He reached up an arm but obediently closed his eyes. Tomorrow she would need an explanation, she realised. Not for the man, who might have got off, but for the damage to his favourite toy.

The Men From Moscow

John Russell reached across and rubbed the tea shop window with his sleeve to get a better view of what was happening on the pavement outside. A middle-aged man in uniform was hectoring two boys of around twelve, jabbing his finger at first one and then the other to emphasise his indignation. The boys wore suitably downcast expressions, but one was still clutching a fearsome-looking catapult behind his back. Once the adult had run out of useful advice and stalked haughtily away, the two youngsters raced off in the opposite direction, giggling fit to bust.
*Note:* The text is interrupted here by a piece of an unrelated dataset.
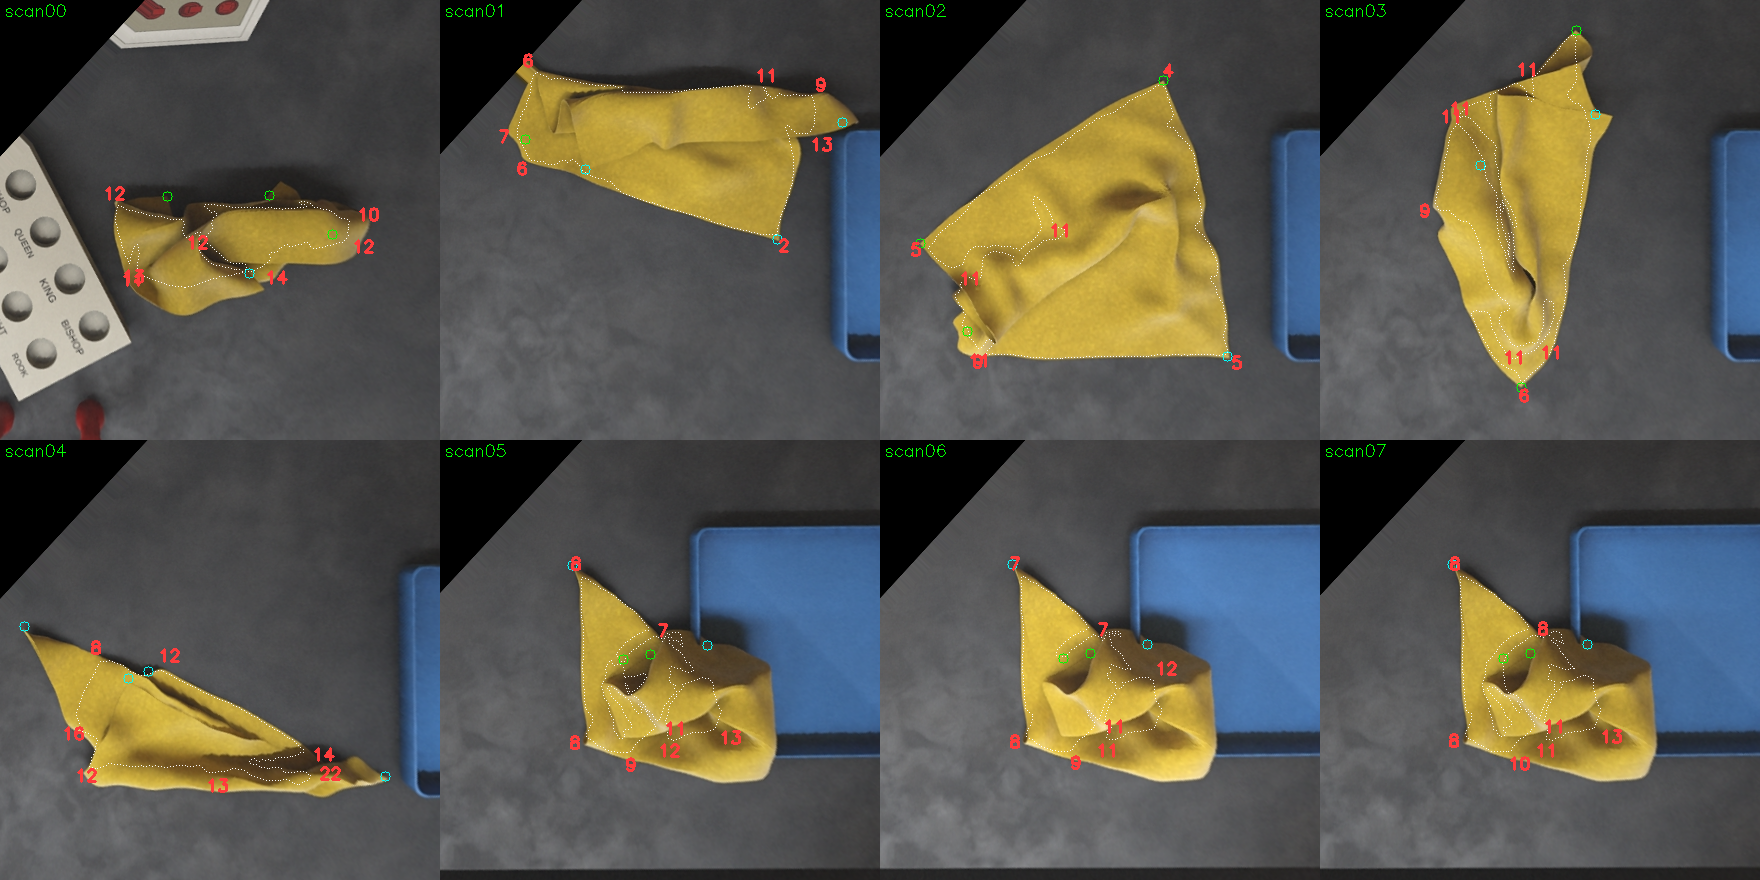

Russell somehow doubted that they had seen the error of their ways.

He took another sip of the still-scalding tea, and went back to his News Chronicle. Like most of the newspapers, it was filled with evidence of Britain's newly split personality. While half the writers explored, with varying degrees of eagerness, the socialist future promised by the new Labour government, the other half was busily lamenting those myriad challenges to Empire that the war's end had conjured into being. Palestine, Java, India, Egypt... the outbreaks of violent disaffection seemed never-ending, and thoroughly inconvenient. The British press, like the British public, might want a new world at home, but they were in no mood to relinquish the old one abroad.

The sports page was still full of the Moscow Dynamo tour, which had begun so inauspiciously the previous weekend. A fellow-journalist had told Russell the story of the Football Association reception committee's dash to Croydon Airport, and the subsequent rush back across London when it transpired that the Russians' plane was about to land at Northolt. The FA's choice of Wellington Barracks as a hotel had gone down badly with the tourists, particularly when their arrival coincided with the drilling of a punishment detail. Several of the Soviet players had concluded that they were being imprisoned, and had refused to leave their bus. It seemed as if things had improved since then - yesterday the visitors had been taken to the White City dog-track, where only the Magic Eye photo machine had denied them a rouble-earning win.

Russell looked at his watch - as usual, Effi was late. Clearing a new patch in the condensation he could see the queue outside the cinema already receding up Park Street. He gulped down the rest of his tea and went to join it, hurrying to beat the crowd pouring off a pair of trolleybuses. The visibility on Camden High Street was worse than it had been twenty minutes earlier, and the air seemed twice as cold and damp.

Several people in the queue were stamping their feet and clapping their hands, but most seemed in surprisingly high spirits. Only six months had passed since the end of the war in Europe, and perhaps the novelty of peace had not quite worn off. Or maybe they were just happy to be out of their overcrowded houses. Russell hoped they weren't expecting an uplift from the film they were about to see, which the same journalist friend had warned him was a sure-fire wrist-slitter. But then Effi had chosen it, and it was her turn. She still hadn't forgiven him for West of the Pecos.

The queue was beginning to move. He looked at his watch again, and felt the first stirrings of anxiety - Effi's English was improving, but still a long way from fluent, and frustration always seemed to render her German accent even more pronounced. Locals with grudges had no way of knowing that she was a heroine of the anti-Nazi resistance.

He was almost at the door when she appeared at his side. 'The trolleybus broke down,' she explained in German, leaving Russell conscious of the sudden silence around them. She noticed it too. 'I have to walk half way,' she added in English. 'How is your day?' she asked, taking his arm.

Excerpted from Lehrter Station by David Downing. Copyright © 2012 by David Downing. Excerpted by permission of Soho Press. All rights reserved. No part of this excerpt may be reproduced or reprinted without permission in writing from the publisher.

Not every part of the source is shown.